On the weekly candles, a falling window occurred. This, just like the candle on the daily charts, has a potential to cause the markets to consolidate.

By: | Vadodara | Published: September 19, 2016 8:38 AM
bse sensex, nse nifty, On Monday, the level of 8840 and 8895 will act as immediate resistance levels and the level of 8750 and 8710 will act as immediate supports. (Photo: PTI)

Friday’s session remained extremely volatile as the markets saw an exceptionally strong start but at one point came off nearly 90-odd points from the high point of the day to end the day with modest gains. On Monday, we can expect a soft start to the session and we might see some more consolidation and volatility staying in the equity markets and the level of 8,968 will continue to act as immediate sacrosanct resistance levels in coming days.

On Monday, the level of 8840 and 8895 will act as immediate resistance levels and the level of 8750 and 8710 will act as immediate supports. The RSI—Relative Strength Index on the daily chart is 54.8875 and it remains neutral as it shows no bullish or bearish divergence or any failure swings. The daily MACD stays bearish trading below its signal line. On the candles, a long upper shadow occurred. Such formation on candles has potential to halt any up move and may cause the markets to consolidate and resist up moves. On the weekly charts, the weekly RSI is 66.4487 and it has just crossed below from the topping formation which is bearish.

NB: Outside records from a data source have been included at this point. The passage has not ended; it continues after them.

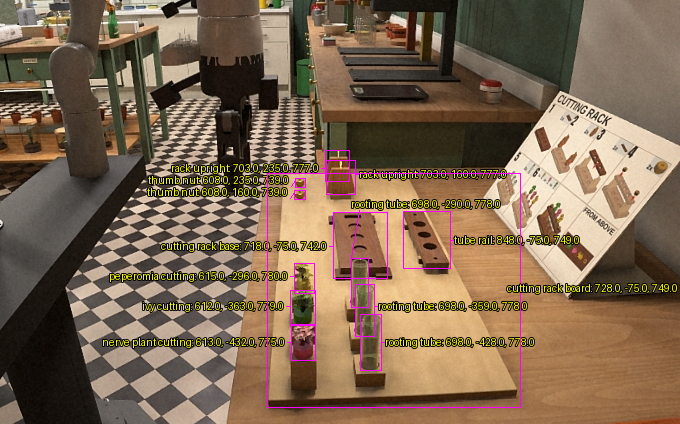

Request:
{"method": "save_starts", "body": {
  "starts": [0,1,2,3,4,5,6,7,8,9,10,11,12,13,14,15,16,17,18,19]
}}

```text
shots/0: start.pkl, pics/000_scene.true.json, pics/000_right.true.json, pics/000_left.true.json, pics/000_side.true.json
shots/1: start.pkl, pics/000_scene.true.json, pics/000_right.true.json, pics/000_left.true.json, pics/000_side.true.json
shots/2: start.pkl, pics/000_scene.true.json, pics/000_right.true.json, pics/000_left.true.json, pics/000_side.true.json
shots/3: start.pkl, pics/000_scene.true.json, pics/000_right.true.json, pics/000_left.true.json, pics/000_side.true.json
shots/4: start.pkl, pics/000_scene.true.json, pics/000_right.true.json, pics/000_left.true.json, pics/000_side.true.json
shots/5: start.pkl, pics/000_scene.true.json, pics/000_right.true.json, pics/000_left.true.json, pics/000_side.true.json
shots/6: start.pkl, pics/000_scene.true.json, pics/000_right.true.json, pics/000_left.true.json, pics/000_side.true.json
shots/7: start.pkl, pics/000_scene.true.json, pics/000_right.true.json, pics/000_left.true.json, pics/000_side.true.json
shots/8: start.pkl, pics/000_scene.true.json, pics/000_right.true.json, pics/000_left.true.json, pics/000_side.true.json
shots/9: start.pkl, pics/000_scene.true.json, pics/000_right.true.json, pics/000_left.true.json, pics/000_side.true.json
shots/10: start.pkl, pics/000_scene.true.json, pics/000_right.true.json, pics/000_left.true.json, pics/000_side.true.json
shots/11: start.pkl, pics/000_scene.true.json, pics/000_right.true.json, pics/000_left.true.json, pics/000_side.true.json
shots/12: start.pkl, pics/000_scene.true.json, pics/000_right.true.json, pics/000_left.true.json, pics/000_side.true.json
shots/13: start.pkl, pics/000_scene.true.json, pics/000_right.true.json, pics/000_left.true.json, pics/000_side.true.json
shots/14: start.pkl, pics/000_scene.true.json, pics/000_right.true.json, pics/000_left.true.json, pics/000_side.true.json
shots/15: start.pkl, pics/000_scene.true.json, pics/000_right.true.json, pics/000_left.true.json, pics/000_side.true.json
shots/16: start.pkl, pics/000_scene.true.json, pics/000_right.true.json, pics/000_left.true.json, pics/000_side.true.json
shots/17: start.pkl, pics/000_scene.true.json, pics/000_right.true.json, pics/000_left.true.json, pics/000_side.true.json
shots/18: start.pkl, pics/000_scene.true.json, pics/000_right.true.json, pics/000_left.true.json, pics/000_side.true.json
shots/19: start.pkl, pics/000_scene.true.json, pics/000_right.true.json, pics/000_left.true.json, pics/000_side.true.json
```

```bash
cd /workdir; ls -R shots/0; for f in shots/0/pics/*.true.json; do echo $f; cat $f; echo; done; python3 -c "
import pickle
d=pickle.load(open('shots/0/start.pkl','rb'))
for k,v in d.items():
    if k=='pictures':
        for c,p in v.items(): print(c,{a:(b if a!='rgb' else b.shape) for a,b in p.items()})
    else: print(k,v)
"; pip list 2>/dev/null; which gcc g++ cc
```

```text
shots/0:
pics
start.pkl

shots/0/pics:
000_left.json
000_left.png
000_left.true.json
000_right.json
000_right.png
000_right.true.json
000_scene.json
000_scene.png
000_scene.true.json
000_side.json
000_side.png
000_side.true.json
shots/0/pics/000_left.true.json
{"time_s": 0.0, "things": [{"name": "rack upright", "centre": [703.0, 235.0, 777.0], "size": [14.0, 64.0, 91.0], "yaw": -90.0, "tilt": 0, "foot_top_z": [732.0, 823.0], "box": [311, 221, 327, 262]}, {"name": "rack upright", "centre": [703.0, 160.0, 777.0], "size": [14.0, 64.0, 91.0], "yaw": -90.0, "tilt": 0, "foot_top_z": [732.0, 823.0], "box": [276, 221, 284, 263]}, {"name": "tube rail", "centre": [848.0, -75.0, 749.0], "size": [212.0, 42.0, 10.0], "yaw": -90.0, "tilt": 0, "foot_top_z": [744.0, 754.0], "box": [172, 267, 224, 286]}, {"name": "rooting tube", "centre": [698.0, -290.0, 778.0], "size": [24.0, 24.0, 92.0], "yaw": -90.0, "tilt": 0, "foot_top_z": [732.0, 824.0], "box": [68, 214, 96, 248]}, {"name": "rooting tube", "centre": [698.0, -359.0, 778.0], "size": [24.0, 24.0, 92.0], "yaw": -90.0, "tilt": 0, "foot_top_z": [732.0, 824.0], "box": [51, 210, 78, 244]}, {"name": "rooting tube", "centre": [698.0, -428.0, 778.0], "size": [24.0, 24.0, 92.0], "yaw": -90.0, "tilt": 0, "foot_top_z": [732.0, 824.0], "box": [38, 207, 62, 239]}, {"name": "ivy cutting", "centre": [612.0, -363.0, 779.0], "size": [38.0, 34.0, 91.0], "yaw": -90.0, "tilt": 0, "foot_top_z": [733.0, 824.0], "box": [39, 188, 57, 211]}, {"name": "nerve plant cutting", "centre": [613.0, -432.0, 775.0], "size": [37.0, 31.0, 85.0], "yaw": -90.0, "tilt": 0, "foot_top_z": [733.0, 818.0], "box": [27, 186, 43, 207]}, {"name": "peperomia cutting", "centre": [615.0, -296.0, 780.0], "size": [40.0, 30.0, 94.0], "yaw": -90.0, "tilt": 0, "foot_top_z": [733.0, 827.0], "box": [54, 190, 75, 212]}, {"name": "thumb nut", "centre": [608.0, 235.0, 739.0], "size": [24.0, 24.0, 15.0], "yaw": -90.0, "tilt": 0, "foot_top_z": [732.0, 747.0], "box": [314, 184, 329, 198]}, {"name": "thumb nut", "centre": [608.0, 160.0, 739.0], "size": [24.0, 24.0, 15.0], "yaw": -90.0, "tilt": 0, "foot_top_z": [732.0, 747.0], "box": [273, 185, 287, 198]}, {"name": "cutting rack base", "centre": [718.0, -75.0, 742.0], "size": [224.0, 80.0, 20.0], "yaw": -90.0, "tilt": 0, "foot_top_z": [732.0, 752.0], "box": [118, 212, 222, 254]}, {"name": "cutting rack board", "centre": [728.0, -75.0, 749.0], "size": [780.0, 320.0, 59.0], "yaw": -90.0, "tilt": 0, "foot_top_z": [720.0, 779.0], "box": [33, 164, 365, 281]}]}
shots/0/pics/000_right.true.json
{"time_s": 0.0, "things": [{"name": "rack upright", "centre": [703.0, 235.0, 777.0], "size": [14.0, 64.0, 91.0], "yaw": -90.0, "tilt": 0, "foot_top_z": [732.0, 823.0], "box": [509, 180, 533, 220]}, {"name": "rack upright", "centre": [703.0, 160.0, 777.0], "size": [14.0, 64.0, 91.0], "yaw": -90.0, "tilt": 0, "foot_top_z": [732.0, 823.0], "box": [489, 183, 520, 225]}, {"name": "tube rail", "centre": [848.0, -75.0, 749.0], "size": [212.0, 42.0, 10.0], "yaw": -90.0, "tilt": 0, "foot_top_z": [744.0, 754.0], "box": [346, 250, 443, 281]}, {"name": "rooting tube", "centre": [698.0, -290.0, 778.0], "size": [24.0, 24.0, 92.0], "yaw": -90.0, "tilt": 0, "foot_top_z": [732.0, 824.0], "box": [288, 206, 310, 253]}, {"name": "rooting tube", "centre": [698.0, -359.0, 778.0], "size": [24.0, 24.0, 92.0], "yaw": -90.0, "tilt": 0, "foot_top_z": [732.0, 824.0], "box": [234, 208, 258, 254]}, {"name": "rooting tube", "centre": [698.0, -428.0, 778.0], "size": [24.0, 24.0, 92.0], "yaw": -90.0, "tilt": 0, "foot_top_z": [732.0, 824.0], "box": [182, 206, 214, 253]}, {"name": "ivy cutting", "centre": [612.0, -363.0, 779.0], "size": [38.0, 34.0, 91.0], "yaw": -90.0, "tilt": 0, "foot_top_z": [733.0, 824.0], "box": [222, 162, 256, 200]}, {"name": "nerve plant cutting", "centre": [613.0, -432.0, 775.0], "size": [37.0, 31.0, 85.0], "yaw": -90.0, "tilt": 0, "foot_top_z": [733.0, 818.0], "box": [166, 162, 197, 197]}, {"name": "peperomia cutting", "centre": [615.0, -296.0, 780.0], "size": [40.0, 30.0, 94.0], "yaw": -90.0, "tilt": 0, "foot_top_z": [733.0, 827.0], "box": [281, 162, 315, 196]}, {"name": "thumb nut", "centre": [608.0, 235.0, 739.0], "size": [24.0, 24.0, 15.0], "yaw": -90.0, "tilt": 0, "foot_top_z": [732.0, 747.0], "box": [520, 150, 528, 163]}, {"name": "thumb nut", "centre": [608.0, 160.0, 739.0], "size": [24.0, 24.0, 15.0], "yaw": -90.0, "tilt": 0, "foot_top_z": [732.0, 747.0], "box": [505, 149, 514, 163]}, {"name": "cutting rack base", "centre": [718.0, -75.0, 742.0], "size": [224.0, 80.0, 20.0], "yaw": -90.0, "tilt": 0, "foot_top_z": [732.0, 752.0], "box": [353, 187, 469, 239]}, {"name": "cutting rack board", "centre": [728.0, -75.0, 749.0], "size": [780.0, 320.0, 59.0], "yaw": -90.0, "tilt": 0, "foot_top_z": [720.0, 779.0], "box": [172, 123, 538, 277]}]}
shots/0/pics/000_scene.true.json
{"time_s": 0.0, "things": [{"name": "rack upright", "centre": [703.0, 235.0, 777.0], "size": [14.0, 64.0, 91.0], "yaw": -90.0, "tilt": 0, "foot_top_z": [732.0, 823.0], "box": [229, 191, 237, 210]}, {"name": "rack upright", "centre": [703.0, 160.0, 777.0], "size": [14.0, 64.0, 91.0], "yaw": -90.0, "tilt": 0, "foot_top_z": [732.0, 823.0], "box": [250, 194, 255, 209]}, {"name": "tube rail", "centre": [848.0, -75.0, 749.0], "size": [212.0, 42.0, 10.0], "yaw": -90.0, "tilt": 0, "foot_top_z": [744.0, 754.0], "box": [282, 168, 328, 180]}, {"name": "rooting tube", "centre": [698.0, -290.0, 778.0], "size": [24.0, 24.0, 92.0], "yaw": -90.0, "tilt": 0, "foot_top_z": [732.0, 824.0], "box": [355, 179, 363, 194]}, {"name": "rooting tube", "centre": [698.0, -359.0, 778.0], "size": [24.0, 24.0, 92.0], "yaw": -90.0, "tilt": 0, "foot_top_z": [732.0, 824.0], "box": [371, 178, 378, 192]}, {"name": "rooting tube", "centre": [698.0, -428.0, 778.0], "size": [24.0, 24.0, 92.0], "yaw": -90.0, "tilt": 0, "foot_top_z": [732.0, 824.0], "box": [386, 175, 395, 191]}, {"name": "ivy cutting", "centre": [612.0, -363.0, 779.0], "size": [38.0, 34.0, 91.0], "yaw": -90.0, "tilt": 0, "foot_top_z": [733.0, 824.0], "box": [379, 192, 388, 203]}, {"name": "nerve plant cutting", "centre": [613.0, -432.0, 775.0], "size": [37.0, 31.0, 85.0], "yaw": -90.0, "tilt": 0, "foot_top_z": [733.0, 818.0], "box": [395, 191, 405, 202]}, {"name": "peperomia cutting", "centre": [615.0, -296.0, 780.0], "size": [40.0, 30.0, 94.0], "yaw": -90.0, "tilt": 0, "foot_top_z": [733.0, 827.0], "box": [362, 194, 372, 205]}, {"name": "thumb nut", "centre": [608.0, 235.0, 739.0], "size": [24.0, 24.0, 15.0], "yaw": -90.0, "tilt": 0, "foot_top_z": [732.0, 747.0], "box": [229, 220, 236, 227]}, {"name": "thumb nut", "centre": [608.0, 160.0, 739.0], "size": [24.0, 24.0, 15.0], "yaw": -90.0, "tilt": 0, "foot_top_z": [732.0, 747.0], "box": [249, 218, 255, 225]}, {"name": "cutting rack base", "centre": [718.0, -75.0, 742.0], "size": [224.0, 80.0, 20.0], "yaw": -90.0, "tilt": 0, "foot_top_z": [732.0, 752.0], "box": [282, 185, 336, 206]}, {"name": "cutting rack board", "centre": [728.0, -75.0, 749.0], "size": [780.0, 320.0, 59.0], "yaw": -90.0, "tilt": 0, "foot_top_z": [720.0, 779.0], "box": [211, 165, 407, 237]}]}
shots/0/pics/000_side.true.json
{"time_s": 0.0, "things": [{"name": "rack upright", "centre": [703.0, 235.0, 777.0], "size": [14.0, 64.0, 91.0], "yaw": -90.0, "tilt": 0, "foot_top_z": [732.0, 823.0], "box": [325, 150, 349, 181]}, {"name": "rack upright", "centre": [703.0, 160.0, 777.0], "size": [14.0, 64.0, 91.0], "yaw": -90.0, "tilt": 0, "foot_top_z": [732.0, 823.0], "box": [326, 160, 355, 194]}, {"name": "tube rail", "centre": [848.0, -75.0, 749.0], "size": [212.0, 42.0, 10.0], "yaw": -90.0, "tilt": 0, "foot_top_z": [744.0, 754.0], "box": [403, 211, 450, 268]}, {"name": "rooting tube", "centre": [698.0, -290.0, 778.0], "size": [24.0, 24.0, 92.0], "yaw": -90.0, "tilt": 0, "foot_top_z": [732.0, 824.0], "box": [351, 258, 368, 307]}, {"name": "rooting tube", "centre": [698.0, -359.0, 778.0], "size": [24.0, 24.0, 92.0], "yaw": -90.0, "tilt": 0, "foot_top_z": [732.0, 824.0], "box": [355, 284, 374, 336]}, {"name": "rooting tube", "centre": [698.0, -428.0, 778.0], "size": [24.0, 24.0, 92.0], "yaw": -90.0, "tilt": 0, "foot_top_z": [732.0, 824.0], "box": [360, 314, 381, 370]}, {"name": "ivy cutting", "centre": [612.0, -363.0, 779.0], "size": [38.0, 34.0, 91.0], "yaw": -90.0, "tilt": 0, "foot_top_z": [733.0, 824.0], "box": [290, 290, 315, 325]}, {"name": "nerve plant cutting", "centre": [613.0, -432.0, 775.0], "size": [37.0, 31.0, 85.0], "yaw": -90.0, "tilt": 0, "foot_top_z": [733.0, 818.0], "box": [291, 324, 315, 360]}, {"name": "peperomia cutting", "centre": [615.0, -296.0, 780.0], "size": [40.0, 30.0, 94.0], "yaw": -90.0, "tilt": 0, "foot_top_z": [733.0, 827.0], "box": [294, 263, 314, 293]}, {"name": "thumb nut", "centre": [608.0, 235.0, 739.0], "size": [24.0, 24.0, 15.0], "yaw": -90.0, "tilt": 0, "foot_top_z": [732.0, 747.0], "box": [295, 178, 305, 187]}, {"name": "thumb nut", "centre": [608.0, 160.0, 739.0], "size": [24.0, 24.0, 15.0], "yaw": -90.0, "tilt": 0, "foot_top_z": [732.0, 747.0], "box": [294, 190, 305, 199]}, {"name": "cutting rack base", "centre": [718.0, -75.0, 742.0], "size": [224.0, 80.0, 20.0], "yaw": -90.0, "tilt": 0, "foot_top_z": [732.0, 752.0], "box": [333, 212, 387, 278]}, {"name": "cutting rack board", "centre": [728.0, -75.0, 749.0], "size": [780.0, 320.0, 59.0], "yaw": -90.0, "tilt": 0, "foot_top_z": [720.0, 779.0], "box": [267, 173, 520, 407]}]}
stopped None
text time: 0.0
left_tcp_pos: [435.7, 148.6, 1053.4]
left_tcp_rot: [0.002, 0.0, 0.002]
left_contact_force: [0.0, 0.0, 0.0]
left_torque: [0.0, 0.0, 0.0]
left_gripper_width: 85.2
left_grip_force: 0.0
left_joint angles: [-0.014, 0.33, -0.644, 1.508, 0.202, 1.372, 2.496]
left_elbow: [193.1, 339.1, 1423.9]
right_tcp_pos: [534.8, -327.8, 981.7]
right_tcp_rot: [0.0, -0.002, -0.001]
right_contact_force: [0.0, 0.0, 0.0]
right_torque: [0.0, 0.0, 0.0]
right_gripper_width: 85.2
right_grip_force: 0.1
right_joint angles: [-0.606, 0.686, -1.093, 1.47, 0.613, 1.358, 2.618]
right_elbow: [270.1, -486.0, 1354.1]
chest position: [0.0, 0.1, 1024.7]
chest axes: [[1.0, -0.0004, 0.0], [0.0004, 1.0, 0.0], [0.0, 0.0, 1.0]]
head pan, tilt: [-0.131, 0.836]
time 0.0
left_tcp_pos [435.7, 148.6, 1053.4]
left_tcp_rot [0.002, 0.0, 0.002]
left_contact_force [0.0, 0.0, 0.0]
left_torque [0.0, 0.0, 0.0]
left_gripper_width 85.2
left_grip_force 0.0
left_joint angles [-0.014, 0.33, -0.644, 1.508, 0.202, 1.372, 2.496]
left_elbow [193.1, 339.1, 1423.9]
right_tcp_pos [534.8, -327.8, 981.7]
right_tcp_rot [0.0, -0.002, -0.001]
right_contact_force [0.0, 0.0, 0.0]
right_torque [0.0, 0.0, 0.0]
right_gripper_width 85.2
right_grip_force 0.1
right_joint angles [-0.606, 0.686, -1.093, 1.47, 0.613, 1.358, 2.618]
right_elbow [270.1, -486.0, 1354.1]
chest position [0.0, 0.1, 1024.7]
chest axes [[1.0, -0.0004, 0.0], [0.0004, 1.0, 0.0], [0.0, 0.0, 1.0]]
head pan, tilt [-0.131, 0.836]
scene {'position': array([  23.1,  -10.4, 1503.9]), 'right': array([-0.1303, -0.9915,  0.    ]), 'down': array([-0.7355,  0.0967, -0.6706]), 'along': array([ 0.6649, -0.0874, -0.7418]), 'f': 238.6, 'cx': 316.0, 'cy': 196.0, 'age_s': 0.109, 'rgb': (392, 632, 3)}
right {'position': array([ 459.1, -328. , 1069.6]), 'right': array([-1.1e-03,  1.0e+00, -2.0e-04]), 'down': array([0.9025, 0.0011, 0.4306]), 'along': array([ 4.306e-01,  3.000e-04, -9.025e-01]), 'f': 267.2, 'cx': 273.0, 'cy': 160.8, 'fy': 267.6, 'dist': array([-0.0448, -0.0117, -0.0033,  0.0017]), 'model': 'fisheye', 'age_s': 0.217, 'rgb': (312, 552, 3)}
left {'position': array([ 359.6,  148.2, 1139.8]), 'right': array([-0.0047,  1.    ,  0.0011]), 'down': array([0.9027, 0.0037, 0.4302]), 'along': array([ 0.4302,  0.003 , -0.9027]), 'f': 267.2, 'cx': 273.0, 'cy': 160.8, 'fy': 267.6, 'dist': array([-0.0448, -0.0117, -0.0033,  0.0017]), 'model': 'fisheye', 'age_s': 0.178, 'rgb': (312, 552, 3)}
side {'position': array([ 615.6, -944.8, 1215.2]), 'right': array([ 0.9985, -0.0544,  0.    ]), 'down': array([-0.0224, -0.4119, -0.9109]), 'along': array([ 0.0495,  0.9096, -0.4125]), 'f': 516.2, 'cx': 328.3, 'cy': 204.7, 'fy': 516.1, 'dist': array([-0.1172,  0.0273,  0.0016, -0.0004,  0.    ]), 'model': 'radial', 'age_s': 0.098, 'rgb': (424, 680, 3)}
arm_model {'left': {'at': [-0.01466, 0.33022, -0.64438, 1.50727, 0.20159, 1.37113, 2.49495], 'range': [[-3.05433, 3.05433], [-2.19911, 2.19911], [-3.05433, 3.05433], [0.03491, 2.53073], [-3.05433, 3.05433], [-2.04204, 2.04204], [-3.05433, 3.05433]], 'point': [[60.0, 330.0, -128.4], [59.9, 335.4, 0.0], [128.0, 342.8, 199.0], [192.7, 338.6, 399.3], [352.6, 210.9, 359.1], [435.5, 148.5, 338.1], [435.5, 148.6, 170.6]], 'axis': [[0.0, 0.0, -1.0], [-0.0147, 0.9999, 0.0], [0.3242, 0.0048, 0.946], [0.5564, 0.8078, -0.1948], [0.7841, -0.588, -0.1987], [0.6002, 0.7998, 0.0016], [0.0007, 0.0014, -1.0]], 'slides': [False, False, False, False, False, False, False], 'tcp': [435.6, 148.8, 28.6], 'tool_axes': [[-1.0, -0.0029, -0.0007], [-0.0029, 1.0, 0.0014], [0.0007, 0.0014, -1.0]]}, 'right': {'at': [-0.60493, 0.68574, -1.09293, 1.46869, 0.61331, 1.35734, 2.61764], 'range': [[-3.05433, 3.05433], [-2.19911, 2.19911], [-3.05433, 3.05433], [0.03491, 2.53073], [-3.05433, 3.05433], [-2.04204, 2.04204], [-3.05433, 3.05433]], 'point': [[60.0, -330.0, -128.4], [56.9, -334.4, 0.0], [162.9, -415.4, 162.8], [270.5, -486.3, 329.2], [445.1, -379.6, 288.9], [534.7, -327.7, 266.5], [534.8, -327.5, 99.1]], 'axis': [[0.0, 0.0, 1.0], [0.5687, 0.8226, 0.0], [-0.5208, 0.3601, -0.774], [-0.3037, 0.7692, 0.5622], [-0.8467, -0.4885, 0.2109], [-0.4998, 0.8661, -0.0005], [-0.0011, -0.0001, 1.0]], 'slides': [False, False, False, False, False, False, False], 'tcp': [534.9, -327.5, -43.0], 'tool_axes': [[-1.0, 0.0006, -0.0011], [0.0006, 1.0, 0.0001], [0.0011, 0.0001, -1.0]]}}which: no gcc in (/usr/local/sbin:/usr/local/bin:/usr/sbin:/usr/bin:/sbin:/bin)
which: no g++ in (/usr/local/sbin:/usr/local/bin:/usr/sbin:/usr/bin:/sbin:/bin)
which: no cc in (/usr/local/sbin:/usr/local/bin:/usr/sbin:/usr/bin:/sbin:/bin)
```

Though it does not show any bullish or bearish divergence or any failure swing. The weekly MACD stays bullish as it trades above its signal line. On the weekly candles, a falling window occurred. This, just like the candle on the daily charts, has a potential to cause the markets to consolidate.

On the derivative front, the NIFTY September futures have minor increase as it added just 80,925 shares or 0.25 per cent in open interest. While having a look at pattern analysis, the markets have attempted a pullback after seeing 100 per cent retracement / throwback from 8968 levels after achieving a breakout from 8700-8730 range. These levels, so far have acted as support while the markets corrected while making 8968 as its immediate top. This level will continue to act as immediate resistance in coming days. It would be critically important to see the markets trading above 8700-8730 range. If the levels are breached, it can bring some more weakness in the immediate short term.

All and all, we are likely to see the markets remaining in corrective mood some range bound trade with some good amount of volatility cannot be ruled out. We will continue to see out performance from select stocks and all dips are likely to get utilised in making selective purchases. However, any runaway rise in the markets is not expected.

(The author is CMT, Consultant Technical Analyst, Gemstone Equity Research & Advisory Services)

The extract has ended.